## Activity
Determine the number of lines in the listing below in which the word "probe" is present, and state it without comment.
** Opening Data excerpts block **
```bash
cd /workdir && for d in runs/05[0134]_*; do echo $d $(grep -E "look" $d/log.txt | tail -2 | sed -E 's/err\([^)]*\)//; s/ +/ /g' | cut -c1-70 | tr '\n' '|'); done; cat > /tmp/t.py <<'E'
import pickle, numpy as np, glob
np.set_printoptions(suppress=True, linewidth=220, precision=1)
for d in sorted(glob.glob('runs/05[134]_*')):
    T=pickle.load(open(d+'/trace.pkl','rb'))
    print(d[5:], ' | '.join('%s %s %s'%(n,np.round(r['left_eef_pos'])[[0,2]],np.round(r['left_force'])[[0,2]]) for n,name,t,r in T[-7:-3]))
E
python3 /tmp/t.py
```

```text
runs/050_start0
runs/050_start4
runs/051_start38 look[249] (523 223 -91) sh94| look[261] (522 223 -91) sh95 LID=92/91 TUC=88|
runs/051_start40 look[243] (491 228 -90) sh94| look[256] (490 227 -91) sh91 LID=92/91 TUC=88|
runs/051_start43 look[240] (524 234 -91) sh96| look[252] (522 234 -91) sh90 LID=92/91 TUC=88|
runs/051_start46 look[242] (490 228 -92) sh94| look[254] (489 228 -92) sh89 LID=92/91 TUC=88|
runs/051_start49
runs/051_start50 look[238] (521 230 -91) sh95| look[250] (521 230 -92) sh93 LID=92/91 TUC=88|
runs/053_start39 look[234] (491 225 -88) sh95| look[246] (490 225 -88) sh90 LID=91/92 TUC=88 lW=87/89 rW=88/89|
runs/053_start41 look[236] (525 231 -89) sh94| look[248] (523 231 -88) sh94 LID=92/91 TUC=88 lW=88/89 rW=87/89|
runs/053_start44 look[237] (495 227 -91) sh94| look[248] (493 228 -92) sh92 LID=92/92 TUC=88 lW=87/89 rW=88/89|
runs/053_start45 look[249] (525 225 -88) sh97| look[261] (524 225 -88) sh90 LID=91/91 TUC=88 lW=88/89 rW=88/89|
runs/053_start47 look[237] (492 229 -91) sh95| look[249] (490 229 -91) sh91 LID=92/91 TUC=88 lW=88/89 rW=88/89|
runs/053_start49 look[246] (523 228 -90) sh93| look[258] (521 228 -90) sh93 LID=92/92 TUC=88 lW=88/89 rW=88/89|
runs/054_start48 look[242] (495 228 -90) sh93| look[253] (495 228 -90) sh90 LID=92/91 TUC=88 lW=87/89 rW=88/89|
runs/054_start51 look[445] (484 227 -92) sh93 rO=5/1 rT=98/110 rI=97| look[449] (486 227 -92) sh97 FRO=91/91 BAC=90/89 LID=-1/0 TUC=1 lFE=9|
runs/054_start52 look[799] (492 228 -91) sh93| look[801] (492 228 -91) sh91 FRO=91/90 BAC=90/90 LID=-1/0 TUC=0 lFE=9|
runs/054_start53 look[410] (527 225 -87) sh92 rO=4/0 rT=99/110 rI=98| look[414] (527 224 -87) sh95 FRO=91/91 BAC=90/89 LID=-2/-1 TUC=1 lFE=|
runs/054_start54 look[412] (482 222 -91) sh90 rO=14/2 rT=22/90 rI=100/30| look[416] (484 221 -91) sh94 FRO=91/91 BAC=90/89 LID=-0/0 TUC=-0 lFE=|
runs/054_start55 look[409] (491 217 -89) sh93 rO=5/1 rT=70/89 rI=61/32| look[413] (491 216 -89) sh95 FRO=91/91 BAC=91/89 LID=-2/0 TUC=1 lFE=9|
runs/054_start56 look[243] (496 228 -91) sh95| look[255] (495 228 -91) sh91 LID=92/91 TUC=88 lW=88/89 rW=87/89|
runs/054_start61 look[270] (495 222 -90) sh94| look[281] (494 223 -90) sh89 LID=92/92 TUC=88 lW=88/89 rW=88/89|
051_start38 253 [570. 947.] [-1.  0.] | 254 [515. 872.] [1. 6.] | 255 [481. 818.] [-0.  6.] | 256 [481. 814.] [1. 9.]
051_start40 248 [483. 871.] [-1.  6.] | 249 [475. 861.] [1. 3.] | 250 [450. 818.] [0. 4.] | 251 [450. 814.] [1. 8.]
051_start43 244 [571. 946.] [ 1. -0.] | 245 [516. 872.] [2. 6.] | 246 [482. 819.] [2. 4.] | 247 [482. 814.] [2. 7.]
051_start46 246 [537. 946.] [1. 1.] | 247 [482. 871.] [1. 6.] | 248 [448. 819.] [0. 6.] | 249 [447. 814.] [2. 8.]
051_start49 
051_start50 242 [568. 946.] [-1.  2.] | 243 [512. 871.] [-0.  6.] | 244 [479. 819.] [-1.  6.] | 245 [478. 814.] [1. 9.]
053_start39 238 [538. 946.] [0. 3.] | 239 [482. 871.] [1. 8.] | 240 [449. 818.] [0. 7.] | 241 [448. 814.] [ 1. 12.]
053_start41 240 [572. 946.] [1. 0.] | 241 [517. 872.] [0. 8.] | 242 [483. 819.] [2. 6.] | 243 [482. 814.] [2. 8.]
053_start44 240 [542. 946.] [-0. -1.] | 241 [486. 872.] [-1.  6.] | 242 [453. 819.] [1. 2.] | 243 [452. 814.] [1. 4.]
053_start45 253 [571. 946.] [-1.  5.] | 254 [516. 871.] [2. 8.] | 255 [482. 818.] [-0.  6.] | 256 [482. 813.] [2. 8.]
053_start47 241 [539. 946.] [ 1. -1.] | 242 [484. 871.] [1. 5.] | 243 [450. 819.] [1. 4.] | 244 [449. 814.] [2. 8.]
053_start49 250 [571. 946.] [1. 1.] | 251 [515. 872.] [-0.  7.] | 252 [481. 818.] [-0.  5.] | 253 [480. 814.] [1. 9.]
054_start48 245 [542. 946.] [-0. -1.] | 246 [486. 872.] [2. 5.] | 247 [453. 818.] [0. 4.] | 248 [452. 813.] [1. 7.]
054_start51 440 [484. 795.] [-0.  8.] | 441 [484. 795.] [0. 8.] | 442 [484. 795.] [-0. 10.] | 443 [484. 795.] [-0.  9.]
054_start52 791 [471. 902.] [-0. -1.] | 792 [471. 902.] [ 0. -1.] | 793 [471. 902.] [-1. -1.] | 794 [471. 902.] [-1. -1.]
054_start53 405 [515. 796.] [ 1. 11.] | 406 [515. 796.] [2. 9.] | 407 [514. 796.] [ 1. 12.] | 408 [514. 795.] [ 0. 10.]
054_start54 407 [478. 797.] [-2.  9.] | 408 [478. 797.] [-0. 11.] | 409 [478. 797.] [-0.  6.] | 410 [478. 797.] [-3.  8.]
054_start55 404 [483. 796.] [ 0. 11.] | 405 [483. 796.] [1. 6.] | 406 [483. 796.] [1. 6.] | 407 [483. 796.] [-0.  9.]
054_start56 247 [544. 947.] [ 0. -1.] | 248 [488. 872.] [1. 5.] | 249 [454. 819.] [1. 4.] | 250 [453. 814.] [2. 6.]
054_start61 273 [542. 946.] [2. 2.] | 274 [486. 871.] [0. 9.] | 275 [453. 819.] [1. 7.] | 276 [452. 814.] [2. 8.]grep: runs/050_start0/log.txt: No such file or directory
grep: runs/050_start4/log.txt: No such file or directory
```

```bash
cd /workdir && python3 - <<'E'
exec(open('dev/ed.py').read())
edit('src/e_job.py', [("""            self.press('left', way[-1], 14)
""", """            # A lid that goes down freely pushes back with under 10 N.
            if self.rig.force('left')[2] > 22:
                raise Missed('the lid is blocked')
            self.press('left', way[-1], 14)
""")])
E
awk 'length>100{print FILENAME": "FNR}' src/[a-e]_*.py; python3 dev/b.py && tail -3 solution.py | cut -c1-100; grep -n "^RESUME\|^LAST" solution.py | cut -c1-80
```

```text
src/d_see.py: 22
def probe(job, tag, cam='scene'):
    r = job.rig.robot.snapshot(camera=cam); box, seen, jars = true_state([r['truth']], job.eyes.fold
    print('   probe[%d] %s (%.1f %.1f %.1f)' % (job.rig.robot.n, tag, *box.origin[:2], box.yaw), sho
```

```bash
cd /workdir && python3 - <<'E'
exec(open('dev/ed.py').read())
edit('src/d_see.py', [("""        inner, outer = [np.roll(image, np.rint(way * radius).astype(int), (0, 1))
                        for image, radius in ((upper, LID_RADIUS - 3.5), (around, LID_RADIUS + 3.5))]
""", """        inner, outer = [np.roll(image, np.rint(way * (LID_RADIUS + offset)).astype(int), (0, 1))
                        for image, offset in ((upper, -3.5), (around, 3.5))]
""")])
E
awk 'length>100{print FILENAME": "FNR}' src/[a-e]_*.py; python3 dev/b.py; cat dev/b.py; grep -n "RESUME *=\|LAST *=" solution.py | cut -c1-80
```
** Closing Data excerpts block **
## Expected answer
2